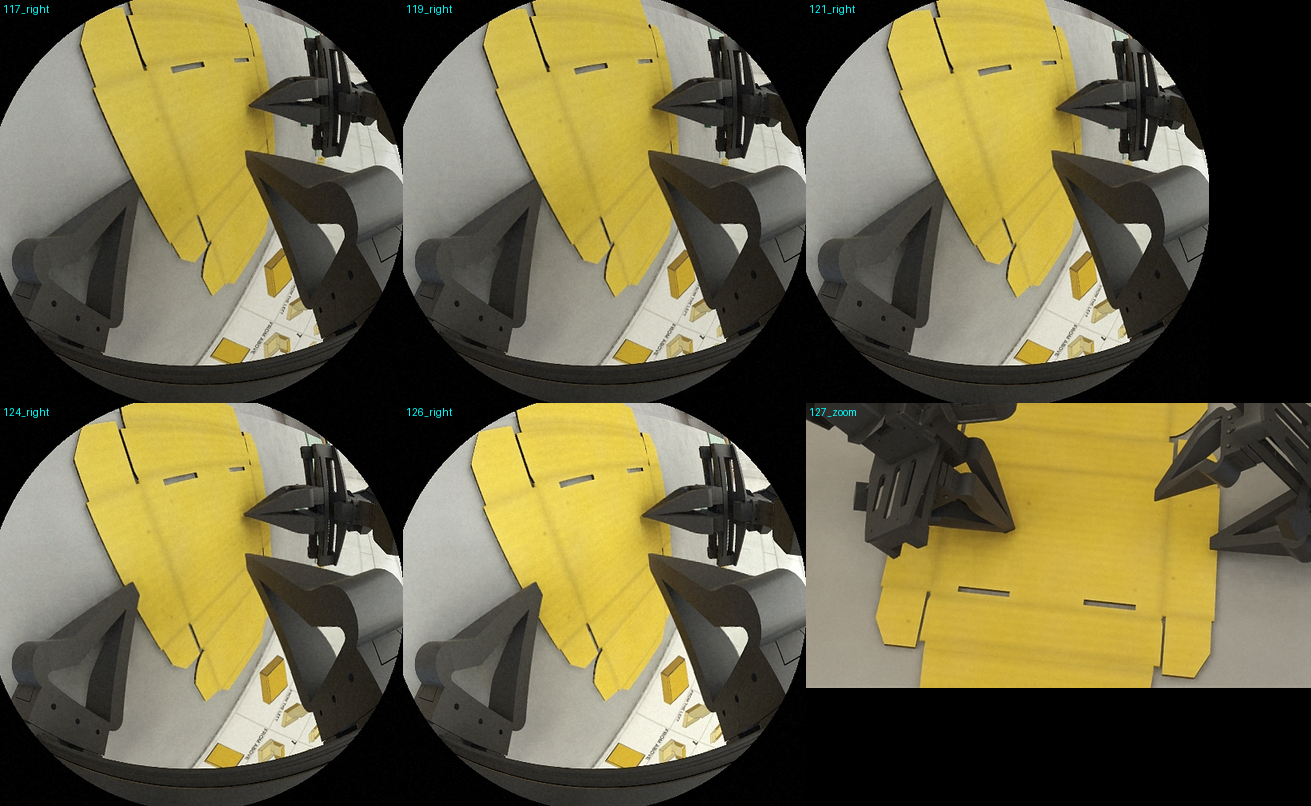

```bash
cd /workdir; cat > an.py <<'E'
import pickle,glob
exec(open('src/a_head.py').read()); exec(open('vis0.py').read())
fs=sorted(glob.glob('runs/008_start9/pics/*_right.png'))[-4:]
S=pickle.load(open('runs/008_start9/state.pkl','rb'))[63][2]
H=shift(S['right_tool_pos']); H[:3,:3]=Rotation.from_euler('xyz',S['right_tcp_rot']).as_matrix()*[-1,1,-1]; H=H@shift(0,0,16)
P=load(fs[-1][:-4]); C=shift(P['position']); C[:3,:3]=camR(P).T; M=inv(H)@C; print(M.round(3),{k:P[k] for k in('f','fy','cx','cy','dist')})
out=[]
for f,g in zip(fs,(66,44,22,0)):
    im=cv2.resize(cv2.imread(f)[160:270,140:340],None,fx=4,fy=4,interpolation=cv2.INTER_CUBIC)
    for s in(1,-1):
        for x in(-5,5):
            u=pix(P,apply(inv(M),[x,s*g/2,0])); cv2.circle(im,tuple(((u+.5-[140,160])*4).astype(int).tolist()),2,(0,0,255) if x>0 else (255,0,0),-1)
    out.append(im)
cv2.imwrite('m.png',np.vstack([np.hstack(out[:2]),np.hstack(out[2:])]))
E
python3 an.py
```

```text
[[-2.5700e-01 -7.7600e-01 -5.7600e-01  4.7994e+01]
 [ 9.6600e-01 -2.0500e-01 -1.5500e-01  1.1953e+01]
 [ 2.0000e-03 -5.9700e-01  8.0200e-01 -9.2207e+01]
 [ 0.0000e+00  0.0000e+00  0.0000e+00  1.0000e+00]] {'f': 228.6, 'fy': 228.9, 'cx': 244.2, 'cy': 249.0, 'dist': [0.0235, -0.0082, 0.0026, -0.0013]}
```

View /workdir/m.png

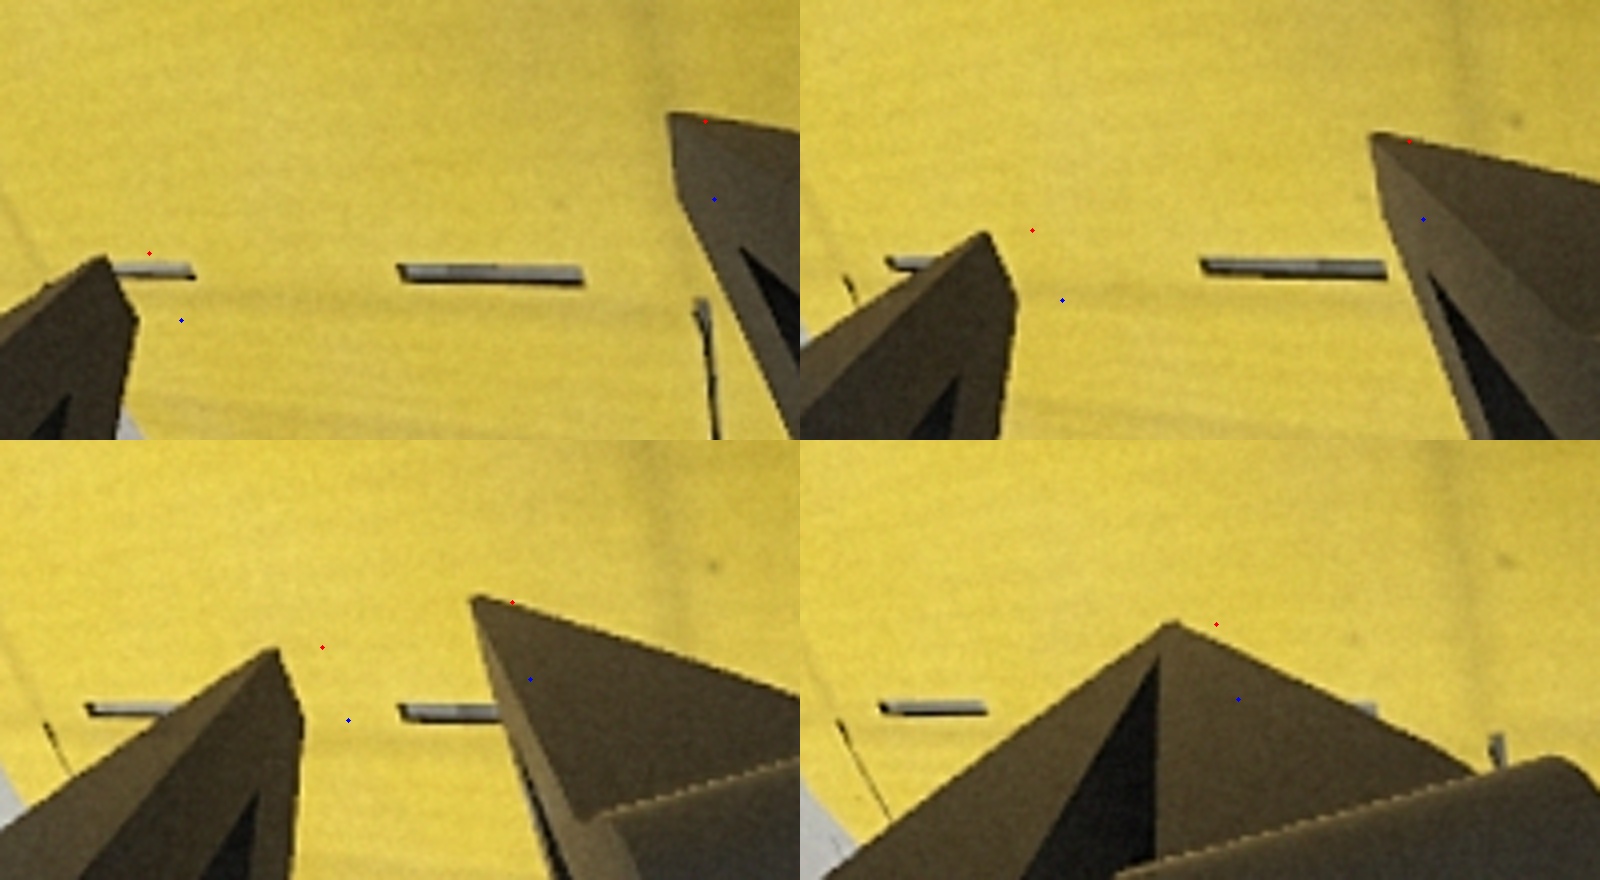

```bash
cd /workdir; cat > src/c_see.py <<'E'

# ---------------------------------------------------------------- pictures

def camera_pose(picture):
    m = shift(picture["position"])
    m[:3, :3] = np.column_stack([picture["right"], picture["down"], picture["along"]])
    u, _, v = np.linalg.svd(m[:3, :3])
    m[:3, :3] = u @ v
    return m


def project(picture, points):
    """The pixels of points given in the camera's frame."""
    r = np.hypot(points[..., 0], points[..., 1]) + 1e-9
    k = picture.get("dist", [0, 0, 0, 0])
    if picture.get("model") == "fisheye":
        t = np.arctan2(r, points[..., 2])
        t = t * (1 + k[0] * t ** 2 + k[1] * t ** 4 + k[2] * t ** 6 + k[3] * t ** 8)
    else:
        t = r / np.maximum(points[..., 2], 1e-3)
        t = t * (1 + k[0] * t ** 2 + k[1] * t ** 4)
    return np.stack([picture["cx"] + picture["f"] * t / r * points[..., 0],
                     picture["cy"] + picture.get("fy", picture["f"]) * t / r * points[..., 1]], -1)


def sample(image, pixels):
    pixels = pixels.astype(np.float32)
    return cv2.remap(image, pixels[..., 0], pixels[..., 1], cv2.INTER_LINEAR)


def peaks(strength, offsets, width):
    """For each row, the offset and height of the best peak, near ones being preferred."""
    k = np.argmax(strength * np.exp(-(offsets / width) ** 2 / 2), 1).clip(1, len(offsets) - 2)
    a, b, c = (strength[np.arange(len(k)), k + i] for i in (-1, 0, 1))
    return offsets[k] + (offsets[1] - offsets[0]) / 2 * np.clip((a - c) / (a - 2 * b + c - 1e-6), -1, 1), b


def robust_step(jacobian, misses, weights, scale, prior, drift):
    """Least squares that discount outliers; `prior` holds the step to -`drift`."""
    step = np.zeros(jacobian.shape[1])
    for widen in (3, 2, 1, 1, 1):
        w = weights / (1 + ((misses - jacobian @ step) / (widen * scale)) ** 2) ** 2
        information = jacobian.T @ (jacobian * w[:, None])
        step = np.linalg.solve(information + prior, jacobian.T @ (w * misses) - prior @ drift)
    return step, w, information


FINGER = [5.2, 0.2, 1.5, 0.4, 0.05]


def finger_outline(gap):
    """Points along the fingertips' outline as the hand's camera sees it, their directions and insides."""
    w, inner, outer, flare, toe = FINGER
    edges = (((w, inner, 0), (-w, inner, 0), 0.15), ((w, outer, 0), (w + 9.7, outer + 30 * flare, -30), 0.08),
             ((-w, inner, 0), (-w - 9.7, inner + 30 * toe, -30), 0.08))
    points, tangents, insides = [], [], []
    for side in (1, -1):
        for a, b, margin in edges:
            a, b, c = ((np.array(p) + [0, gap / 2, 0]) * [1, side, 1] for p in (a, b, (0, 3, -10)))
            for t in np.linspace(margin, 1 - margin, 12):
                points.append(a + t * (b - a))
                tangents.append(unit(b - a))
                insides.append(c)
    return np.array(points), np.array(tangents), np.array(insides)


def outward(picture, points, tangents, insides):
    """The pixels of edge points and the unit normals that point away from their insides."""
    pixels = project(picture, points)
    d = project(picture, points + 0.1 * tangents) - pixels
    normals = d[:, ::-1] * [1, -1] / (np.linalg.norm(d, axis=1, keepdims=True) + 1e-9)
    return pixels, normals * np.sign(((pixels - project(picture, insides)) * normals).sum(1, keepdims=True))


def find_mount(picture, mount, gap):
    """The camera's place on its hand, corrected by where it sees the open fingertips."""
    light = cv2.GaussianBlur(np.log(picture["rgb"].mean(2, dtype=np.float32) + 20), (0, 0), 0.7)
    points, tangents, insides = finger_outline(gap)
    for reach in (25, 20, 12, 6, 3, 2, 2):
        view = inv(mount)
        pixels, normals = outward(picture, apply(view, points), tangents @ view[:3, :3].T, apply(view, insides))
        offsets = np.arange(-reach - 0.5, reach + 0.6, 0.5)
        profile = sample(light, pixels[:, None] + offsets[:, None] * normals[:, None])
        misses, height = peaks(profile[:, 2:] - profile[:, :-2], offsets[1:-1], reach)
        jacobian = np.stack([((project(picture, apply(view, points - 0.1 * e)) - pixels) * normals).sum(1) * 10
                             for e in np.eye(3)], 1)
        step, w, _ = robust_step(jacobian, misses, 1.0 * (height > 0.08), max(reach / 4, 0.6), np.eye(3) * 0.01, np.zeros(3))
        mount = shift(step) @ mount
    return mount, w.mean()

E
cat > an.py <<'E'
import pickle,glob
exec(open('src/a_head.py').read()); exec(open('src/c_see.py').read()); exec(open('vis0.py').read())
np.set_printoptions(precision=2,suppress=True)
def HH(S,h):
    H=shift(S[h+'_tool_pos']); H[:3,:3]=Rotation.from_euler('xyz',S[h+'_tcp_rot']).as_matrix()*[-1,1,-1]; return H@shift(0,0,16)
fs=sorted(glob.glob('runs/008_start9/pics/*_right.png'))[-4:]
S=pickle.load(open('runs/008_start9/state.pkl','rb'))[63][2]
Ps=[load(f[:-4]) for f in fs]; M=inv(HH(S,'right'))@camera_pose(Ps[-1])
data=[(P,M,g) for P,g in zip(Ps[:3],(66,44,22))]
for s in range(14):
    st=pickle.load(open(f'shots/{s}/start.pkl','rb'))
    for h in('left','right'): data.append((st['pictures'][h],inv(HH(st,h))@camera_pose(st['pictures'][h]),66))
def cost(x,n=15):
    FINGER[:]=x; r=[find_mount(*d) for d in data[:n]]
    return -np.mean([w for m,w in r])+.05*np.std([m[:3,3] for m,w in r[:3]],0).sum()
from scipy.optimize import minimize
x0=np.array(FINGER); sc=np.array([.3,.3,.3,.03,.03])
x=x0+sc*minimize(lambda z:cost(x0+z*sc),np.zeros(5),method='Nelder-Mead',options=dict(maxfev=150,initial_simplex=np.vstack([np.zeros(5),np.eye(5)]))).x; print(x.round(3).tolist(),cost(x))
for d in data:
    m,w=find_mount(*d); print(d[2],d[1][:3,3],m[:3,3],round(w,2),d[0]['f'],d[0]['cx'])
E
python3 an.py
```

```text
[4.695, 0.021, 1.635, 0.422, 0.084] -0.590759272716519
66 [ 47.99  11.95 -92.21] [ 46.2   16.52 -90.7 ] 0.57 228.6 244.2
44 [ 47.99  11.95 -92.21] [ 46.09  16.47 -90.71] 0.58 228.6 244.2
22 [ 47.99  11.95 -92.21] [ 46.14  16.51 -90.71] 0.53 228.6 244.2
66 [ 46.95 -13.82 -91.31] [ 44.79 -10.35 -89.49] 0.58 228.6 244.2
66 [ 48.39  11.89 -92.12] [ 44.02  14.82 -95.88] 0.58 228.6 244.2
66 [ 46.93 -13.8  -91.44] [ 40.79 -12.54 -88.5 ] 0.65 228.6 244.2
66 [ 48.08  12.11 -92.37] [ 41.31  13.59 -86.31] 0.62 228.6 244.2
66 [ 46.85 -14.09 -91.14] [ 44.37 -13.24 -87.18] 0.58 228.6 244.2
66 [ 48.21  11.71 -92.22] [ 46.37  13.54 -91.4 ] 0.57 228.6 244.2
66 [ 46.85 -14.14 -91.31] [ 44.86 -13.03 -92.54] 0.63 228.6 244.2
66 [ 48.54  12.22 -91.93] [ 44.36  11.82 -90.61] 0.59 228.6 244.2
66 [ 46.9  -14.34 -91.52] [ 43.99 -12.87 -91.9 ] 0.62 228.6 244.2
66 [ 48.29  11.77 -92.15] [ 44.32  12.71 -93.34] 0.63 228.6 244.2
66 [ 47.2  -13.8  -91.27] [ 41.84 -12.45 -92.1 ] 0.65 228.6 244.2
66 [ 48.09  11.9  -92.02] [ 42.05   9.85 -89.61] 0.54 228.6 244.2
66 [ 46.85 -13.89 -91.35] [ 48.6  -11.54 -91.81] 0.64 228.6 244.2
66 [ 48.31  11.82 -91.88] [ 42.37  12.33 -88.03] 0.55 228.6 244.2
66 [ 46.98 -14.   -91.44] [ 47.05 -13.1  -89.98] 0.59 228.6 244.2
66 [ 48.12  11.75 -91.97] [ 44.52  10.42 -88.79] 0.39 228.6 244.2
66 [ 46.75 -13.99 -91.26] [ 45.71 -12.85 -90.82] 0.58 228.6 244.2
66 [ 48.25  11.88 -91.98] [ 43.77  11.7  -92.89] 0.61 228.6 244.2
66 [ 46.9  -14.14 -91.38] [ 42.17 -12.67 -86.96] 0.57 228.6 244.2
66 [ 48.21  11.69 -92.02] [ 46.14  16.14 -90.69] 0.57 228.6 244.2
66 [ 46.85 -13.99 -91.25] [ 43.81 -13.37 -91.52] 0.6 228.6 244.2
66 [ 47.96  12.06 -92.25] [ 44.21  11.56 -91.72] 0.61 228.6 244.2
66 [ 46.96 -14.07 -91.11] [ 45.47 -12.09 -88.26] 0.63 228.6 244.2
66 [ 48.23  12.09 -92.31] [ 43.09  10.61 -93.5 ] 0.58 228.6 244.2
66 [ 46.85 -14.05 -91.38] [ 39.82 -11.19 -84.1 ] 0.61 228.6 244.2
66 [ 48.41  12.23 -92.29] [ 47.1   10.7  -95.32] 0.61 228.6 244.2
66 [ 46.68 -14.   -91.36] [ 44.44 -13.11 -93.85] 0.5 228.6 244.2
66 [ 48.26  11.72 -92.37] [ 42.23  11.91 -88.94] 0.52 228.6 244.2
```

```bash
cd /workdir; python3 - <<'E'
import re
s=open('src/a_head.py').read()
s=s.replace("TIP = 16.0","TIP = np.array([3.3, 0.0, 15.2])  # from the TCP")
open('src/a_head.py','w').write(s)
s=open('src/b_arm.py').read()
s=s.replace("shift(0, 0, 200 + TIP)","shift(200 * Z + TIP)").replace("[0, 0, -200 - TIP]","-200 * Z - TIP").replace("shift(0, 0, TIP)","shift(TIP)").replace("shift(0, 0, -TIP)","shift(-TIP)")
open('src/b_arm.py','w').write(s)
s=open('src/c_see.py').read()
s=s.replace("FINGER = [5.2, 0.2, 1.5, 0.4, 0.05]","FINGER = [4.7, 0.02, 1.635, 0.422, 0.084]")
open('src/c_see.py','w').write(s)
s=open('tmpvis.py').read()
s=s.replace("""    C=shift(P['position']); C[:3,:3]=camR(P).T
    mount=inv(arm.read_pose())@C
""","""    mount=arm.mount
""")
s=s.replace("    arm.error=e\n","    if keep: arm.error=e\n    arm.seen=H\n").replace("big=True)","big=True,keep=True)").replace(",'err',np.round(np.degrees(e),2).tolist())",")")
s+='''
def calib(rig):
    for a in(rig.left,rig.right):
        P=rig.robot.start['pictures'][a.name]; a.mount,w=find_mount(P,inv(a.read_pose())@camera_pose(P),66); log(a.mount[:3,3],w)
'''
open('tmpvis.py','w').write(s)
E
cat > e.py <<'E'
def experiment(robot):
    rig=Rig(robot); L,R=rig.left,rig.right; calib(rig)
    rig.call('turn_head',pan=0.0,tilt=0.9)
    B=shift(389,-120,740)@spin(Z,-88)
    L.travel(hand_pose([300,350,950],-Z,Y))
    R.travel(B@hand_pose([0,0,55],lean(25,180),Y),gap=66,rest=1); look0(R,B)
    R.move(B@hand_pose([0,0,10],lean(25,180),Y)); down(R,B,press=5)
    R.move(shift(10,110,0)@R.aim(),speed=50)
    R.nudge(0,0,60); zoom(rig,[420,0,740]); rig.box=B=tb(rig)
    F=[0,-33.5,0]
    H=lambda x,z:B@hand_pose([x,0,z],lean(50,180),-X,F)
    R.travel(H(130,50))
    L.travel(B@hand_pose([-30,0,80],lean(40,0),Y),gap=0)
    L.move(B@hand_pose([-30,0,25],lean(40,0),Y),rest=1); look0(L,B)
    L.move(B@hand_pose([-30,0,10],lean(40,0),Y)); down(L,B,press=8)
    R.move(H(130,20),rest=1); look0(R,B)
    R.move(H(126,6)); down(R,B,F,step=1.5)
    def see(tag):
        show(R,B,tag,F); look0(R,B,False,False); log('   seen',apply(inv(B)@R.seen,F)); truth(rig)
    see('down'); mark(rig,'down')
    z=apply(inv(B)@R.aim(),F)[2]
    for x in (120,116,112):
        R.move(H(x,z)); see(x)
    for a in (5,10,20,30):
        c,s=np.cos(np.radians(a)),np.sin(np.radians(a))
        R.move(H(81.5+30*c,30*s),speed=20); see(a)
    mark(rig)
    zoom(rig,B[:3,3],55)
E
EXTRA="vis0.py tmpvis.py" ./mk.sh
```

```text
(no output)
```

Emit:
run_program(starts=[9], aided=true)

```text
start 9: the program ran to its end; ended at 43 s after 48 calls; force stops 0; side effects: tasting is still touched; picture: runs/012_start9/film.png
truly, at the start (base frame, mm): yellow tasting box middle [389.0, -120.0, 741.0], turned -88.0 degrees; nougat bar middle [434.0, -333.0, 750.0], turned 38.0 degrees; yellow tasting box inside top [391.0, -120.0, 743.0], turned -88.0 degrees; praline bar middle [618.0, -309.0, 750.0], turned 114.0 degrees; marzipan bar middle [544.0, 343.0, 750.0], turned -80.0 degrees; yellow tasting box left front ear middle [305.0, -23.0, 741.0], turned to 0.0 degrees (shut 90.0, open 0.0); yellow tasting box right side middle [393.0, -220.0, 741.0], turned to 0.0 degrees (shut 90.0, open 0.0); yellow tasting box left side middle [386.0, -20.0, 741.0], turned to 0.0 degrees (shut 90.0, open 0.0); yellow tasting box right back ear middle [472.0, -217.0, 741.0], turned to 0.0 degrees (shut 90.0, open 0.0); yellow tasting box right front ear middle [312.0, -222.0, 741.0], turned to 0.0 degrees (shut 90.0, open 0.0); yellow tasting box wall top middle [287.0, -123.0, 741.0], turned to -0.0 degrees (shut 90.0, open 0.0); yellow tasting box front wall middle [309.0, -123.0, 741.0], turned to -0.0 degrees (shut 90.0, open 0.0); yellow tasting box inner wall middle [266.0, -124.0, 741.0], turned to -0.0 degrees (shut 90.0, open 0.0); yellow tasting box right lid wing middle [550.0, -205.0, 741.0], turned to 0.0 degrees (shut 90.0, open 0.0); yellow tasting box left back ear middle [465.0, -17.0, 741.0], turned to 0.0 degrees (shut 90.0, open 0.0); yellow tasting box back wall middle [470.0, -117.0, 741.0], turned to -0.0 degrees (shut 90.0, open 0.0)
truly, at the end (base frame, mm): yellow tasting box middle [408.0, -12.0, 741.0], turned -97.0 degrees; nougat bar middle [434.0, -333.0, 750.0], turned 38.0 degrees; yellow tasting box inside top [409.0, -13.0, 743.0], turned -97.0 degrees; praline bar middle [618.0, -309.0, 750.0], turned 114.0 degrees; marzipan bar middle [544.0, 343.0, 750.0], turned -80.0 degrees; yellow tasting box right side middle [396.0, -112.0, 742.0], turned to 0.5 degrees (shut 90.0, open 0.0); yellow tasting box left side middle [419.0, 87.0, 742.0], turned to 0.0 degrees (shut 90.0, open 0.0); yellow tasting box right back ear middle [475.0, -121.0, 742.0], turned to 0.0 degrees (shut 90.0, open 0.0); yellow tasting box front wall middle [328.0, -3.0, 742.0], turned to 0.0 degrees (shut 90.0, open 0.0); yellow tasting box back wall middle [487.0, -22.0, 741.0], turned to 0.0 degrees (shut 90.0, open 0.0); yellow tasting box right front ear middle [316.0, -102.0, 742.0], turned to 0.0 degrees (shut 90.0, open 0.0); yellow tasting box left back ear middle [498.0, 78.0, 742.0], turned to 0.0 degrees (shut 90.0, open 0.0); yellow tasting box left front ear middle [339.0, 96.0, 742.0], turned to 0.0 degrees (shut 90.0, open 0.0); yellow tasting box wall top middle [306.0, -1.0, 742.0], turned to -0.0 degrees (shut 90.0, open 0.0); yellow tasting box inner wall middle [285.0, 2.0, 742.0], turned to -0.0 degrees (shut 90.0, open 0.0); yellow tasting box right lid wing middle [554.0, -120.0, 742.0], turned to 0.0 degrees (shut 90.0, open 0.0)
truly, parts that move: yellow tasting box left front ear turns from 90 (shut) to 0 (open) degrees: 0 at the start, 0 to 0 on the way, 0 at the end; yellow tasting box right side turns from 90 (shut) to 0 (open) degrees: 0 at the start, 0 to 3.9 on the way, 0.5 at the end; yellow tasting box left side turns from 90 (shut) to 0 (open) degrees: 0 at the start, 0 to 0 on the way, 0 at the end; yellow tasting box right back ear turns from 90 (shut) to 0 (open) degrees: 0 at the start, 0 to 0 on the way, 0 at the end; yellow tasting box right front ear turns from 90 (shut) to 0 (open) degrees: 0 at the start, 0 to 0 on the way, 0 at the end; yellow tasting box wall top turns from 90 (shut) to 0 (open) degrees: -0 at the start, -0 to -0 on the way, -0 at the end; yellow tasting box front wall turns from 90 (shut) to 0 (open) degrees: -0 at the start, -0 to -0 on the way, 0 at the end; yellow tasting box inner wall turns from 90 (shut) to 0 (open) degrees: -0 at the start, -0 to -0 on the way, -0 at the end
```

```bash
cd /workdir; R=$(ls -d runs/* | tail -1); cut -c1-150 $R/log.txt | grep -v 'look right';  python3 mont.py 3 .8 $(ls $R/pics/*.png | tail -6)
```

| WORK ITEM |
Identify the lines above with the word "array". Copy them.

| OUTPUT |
            a, b, c = ((np.array(p) + [0, gap / 2, 0]) * [1, side, 1] for p in (a, b, (0, 3, -10)))
    return np.array(points), np.array(tangents), np.array(insides)
x0=np.array(FINGER); sc=np.array([.3,.3,.3,.03,.03])
s=s.replace("TIP = 16.0","TIP = np.array([3.3, 0.0, 15.2])  # from the TCP")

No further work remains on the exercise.